W ciemności strzały z tego złomu nie miały większych szans na wyrządzenie krzywdy, a jeśli już skierowały się w stronę sitha, nie było problemem je odbić czerwoną, błyskającą w ciemności klingą miecza świetlnego. Nemedis nie ruszył się. Przez chwile wsłuchiwał się w chaos. Minęła chwila i cofnął rękę, wszystkie światła zapaliły się na powrót. Spojrzał na to, co zostało z całej bandy. Spodziewał się ujrzeć zwłoki tego rodianina, smętnie wyścielające podłoże. Tutaj pewnie codziennie ginie masa istot. Leżące trupy nikogo nie dziwią.*
Offline
Dzieciak
*Tak, choć niektórzy byli już tak zdegradowani ze zjadali trupy innych. Po przywróceniu światła przed Nemedisem leżał lider grupy z łbem o jakieś półtora metra dalej. Za nim martwa trandoshianka, może trzynastoletnia. I jeszcze jedna ofiara, nieco dalej. Żywa. I przytomna, przebudzona zapaleniem świateł.
Był to młody dug. Mały nawet jak na duga, może 17 lat, może 18. Udawał martwego*
Offline
Admin - MG
*Metal zatrzeszczał ostro, kiedy sith zrobił pierwsze, wolne kroki. Wyminął oba trupy, nie poświęcając im żadnej uwagi. Podszedł do leżącego duga. Nachylił się nad nim.* Ty żyjesz. *Mruknął, przekrzywiając głowę, zupełnie tak, jakby obserwował jakiś obiekt w laboratorium.* Zabijanie dzieci zawsze mnie przygnębia. Nie lubię tego robić. *Stwierdził tak, jakby opowiadał z jakiego powodu nie lubi jeść jakieś potrawy. Bez nadzwyczajnych emocji.

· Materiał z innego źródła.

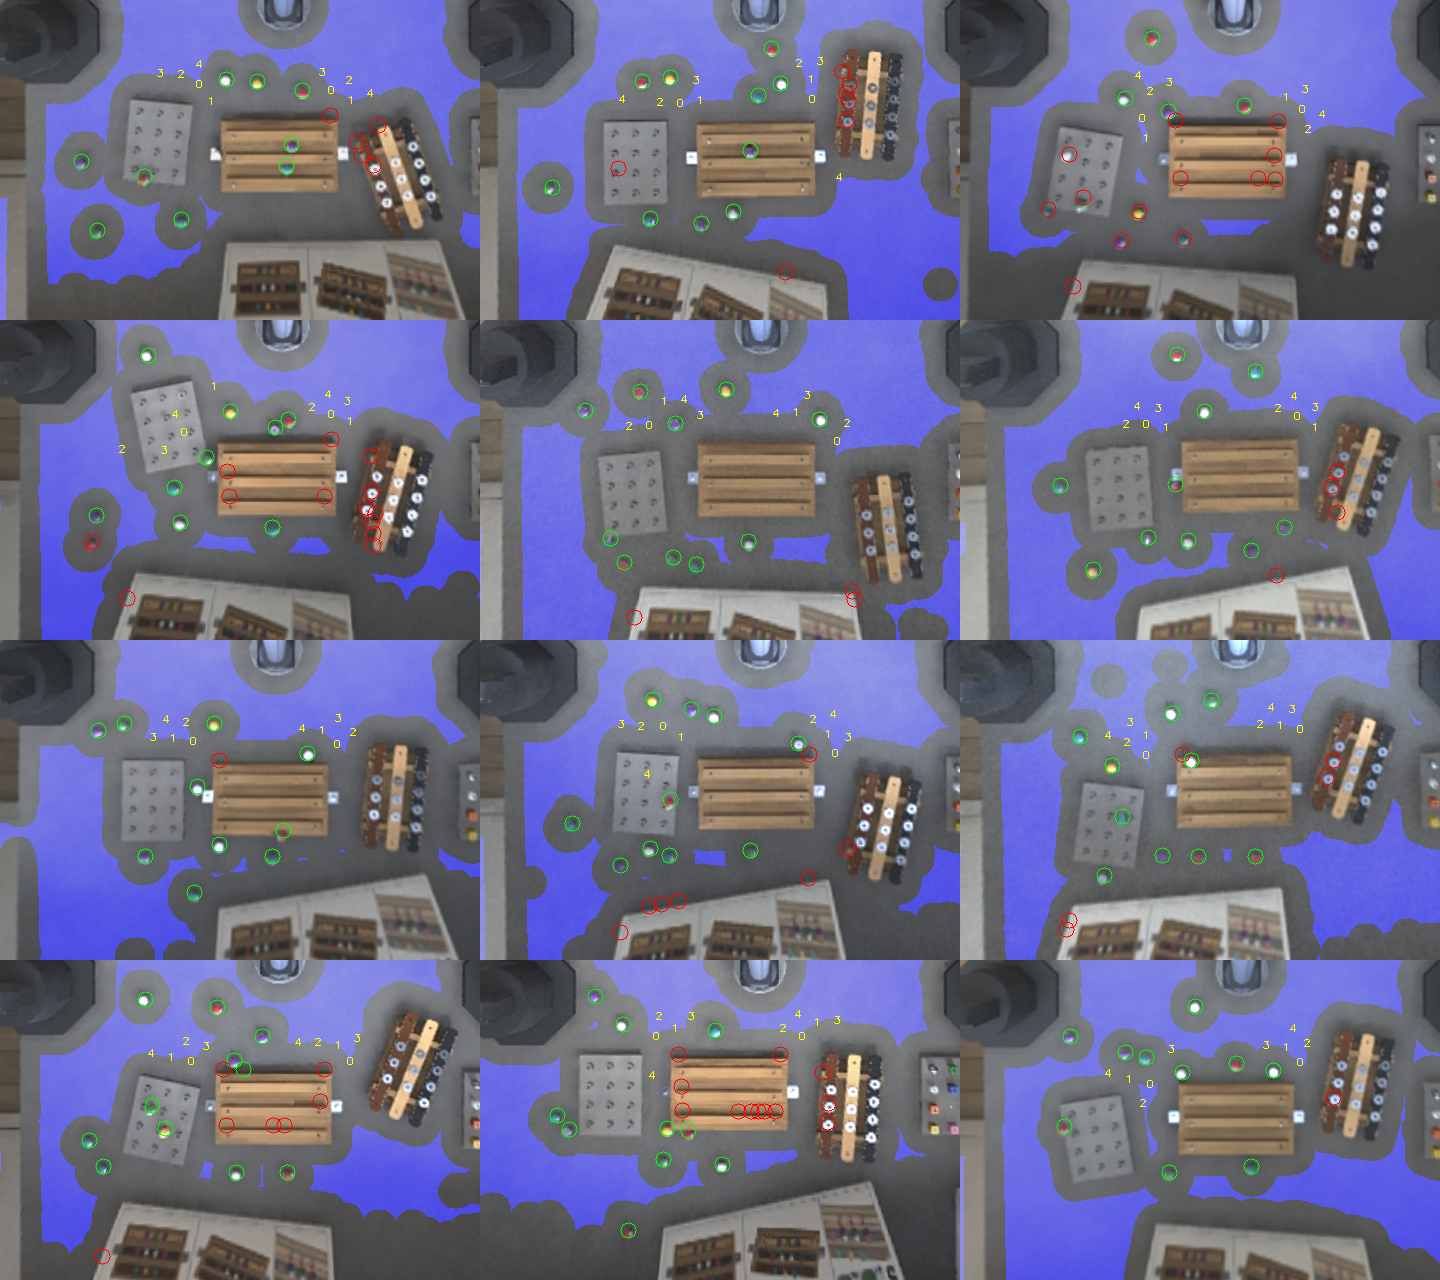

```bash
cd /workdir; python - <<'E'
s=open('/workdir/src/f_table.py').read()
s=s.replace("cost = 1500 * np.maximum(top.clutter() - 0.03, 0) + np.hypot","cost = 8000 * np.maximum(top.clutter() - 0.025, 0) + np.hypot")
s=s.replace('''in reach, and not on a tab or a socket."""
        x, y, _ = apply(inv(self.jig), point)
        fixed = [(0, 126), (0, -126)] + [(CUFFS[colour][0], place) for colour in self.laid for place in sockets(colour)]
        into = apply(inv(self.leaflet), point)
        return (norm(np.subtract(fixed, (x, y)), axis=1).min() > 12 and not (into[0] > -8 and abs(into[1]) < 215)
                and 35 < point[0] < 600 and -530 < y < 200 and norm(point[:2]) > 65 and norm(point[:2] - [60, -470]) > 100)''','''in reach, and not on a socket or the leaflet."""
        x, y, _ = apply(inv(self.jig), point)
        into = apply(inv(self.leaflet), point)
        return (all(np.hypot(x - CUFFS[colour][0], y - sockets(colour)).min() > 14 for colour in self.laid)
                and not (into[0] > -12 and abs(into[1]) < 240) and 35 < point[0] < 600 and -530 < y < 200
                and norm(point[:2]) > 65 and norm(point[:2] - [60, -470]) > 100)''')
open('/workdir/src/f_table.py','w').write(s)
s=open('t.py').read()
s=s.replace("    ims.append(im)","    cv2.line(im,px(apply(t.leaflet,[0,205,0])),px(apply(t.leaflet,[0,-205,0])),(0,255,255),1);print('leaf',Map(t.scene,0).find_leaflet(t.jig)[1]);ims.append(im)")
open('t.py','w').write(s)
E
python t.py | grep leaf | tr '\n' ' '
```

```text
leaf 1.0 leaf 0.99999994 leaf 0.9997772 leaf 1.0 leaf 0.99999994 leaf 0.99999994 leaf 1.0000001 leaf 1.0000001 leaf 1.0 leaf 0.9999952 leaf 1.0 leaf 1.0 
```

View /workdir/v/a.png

Po chwili przyglądania odsunął się nieznacznie. Czuł, że leżący przed nim dug jest wrażliwy na moc, ale było to słabo wyczuwalne - bez wątpienia nie miał okazji rozwijać umiejętności.* Pewnie widziałeś, co zrobiłem szefowi twojej grupy. Do tego trzeba posiadać pewne... Specjalne właściwości. I wydaje mi się, że ty takie posiadasz. *Stwierdził cicho, chociaż mówił w taki sposób, że nie wiadomo było czy mówi do duga, czy do siebie.*
Offline
Dzieciak
*A Dug? Był to podrzędny nawet nie łobuz, po prostu podrzędny członek gangu, który doczepił się, w grupce tych czterech osób, będących na samym dole hierarchii, no ale to mu zapewniało bezpieczesntwa. Bez perspektyw, bez ambicji, ot taki większy pierwotniak, który skupia się tylko na tym żeby przeżyć. Tak jak teraz, nie za wiele nawet myśląc leżał i dalej udawał martwego. Nie angażował swojego umysłu, i dla kogoś mniej wyszkolonego w Mocy niż Nemedis byłby po prostu zwłokami, nikt by się nie obejrzał. Czyli to działało, po prostu Nemedis był już wyżej wyspecjalizowany.*
Offline
Admin - MG
*Najważniejszym czynnikiem była chyba wrażliwość na moc "cichego", bo ktoś, kto jest martwy, przestaje być w ten sposób widoczny. Nemedis stał w bezruchu, zaraz nad dugiem. Trwało to sporą chwilę.* Wiem, że żyjesz. *Powiedział w końcu, bardzo spokojnie.* Nie mam zamiaru cie skrzywdzić. Zrobiłem to, co było trzeba. *Podumał chwilę nad tymi leżącymi, niby - zwłokami. Nie zmusi "Cichego" do działania z jego własnej woli, nie chciał też odbierać mu życia, skoro nie było takiej potrzeby.*
Offline
Dzieciak
*Jeszcze kilka chwil i odziane w czarną kurtkę a’la błyszcząca skóra, własnoręcznie nabijaną ćwiekami ciało poruszyło się. Nagle ożył, i zaczęły rzucać się w oczy szczegóły. Bransolety ze zwykłego drutu. Rękawiczki na wszystkich kończynach. W łokciach sine ślady po igle. Na łbie, na wąsach tak samo – zwykły drut pookręcany dokładnie. Kolczyki w łukach brwiowych, które u dugów są wydane. W nosie, w uszach kilka, więcej jednak dziur po innych, lub wyszarpnie. Oczy podkrążone, wielkie źrenice, wpatrzone w Nemedisa z takim dziwnym, obcym wyrazem. Oczy ćpuna. Na szyi nabijana ćwiekami obroża i kilka blizn, tez dość nietypowych w takim miejscu, bowiem na krtani.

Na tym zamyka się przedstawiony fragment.